If you have never touched the Apache settings then you are probably
running the whole virtual machine out of memory. Look at how big an
individual Apache child is in terms of resident memory:

$ ps -C apache2 -O rss
  PID   RSS S TTY          TIME COMMAND
 1464 25084 S ?        00:00:04 /usr/sbin/apache2 -k start
 2733 26320 S ?        00:00:04 /usr/sbin/apache2 -k start
 3752 23492 S ?        00:00:03 /usr/sbin/apache2 -k start
 4116 26448 S ?        00:00:00 /usr/sbin/apache2 -k start
14938  6544 S ?        00:00:50 /usr/sbin/apache2 -k start
32282 28560 S ?        00:00:14 /usr/sbin/apache2 -k start


So, ignoring the 6544 outlier, that's about 26MiB on average.

Next look at how you've configured Apache with regard to the MPM in
use. If you've never changed this then the default prefork MPM is
probably in use, and you'll find something like this in
/etc/apache2/apache2.conf (Debian):

# prefork MPM
# StartServers: number of server processes to start
# MinSpareServers: minimum number of server processes which are kept spare
# MaxSpareServers: maximum number of server processes which are kept spare
# MaxClients: maximum number of server processes allowed to start
# MaxRequestsPerChild: maximum number of requests a server process serves
<IfModule mpm_prefork_module>
    StartServers          2
    MinSpareServers       1
    MaxSpareServers       5
    MaxClients           10
    MaxRequestsPerChild   0
</IfModule>


It's MaxClients you're most interested in. 10 times 26MiB is 260MiB
so that's how much resident memory you'll need. If your MaxClients
were set to a common default like 256 and your RSS was 15MiB then
you're looking at 3.8GiB RAM at peak usage.

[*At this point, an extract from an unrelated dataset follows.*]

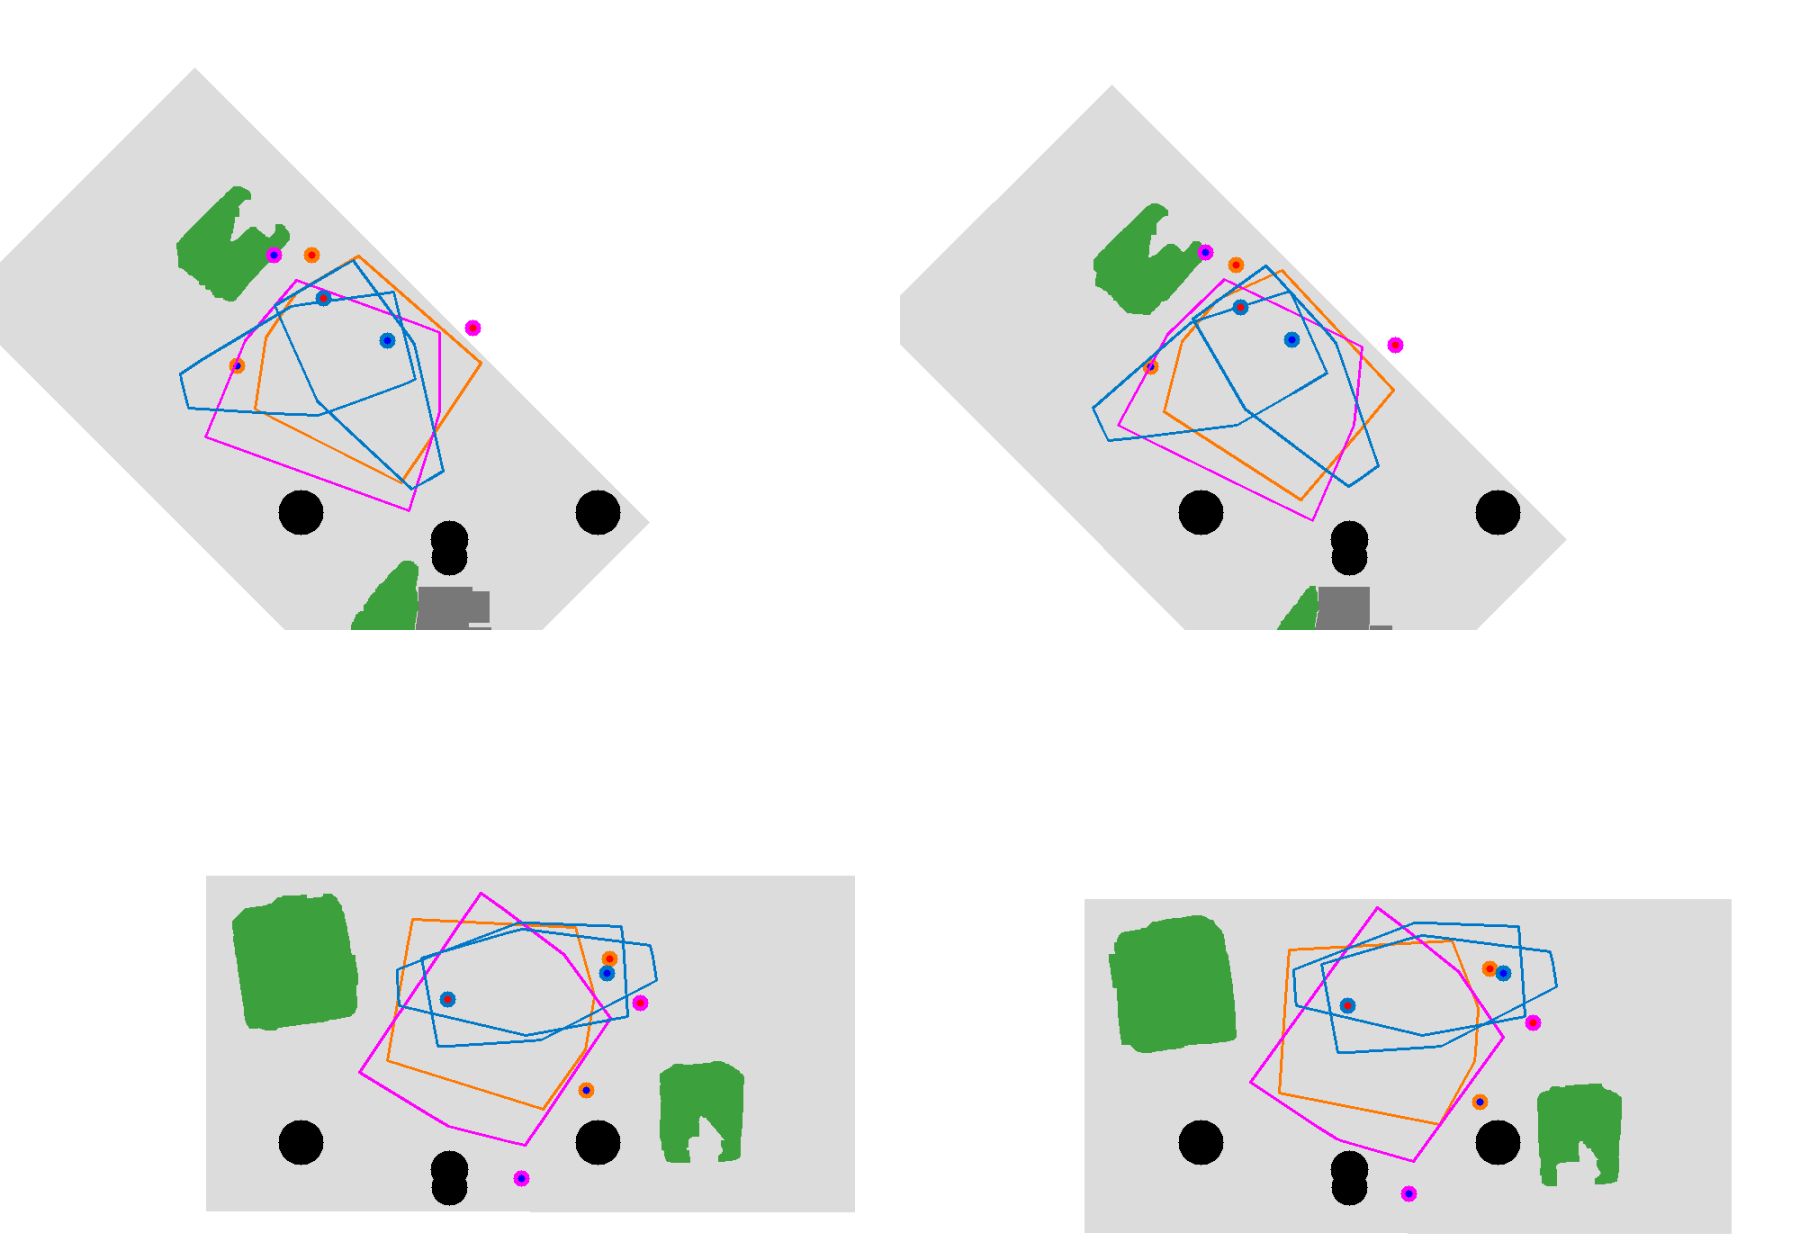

If Apache's usage of memory pushes the system into swap then
everything will get very slow very quickly. You may end up having to
reboot the VM.

So it is better to scale back the MaxClients to the point where that
is not possible.

That does not, however, make your web serving any faster. It just
stops the host from dying.

To make Apache scale further the simplest way is to allow it to run
more processes at once, so that means either more RAM or smaller
processes.

You may be able to shrink your typical Apache process by disabling
unneeded modules. "ls /etc/apache2/mods-enabled/" on Debian shows
you what's there. Some of these will be essential for what you want
to do.

Once you've gone as far with that as you can reasonably go, and once
you're sure it's not some unrelated software or an application
problem, the next scaling step is normally to put a lightweight
reverse proxy in front of Apache.

Popular reverse proxies are Nginx and Lighttpd. They accept the
client connections, generally aggressively cache and answer from
there where possible, refer back to an app server backend
(Apache+Wordpress) only when necessary. You try to make sure that
all static content is being cached so Apache never gets consulted
for images, css etc.

There are tons of guides on fronting Apache with Nginx or Lighttpd
for this purpose.

Once you go as far as you can with that, consider serving static
assets from a CDN, and having Wordpress drop the site down to a
static version of itself once load gets too high.